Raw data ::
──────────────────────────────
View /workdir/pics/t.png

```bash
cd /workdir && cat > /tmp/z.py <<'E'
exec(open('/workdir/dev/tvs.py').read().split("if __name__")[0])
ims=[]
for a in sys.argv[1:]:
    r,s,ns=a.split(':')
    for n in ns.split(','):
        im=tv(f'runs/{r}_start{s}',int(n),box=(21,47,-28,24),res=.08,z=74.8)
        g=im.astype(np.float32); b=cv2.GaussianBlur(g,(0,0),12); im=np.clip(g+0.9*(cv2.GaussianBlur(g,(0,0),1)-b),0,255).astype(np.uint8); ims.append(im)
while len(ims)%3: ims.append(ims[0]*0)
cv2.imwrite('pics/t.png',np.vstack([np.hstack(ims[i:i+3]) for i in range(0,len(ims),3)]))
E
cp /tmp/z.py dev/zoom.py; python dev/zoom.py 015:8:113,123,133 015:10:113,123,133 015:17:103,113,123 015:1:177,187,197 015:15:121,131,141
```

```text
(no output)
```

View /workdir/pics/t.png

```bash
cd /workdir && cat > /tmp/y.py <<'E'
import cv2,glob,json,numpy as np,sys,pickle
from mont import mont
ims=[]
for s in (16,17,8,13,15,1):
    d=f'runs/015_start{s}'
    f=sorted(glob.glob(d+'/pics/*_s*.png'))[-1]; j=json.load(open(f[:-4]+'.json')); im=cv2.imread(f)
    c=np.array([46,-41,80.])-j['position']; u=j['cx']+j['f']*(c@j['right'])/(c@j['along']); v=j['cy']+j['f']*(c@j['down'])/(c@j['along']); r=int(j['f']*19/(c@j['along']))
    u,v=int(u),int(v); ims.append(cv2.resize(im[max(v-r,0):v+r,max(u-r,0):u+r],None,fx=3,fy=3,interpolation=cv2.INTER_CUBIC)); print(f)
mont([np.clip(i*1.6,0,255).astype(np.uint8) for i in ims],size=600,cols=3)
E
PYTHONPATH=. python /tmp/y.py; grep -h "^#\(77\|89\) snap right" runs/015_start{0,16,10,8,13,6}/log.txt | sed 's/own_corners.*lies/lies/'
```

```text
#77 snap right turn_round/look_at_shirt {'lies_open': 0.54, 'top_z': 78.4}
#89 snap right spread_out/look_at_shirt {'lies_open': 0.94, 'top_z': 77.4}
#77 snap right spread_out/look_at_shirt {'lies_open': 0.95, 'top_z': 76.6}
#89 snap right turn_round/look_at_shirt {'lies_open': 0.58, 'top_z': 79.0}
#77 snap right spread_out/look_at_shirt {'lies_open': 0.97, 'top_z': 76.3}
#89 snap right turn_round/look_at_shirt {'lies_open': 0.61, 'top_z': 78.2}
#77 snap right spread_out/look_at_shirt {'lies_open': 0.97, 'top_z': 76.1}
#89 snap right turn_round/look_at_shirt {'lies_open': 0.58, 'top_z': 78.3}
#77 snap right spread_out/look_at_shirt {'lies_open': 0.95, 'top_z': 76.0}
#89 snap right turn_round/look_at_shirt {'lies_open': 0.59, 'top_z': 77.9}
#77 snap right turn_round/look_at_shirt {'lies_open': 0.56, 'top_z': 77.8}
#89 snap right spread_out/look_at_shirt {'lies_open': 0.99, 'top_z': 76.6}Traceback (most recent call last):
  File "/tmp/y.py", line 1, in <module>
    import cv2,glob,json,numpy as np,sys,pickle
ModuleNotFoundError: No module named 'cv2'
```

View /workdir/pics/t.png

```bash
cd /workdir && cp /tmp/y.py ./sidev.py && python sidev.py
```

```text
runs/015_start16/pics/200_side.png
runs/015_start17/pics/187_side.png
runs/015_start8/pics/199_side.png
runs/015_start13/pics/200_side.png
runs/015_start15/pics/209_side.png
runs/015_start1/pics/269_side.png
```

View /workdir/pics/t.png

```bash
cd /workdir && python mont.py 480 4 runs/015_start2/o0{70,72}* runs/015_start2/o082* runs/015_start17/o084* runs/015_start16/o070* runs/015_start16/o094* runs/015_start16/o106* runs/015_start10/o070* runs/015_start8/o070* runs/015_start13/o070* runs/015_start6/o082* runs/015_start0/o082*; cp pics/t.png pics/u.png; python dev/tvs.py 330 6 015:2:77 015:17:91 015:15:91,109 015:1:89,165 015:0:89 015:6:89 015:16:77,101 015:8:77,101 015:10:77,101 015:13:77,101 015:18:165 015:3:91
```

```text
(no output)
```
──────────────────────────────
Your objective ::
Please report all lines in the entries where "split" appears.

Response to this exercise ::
exec(open('/workdir/dev/tvs.py').read().split("if __name__")[0])
    r,s,ns=a.split(':')
    for n in ns.split(','):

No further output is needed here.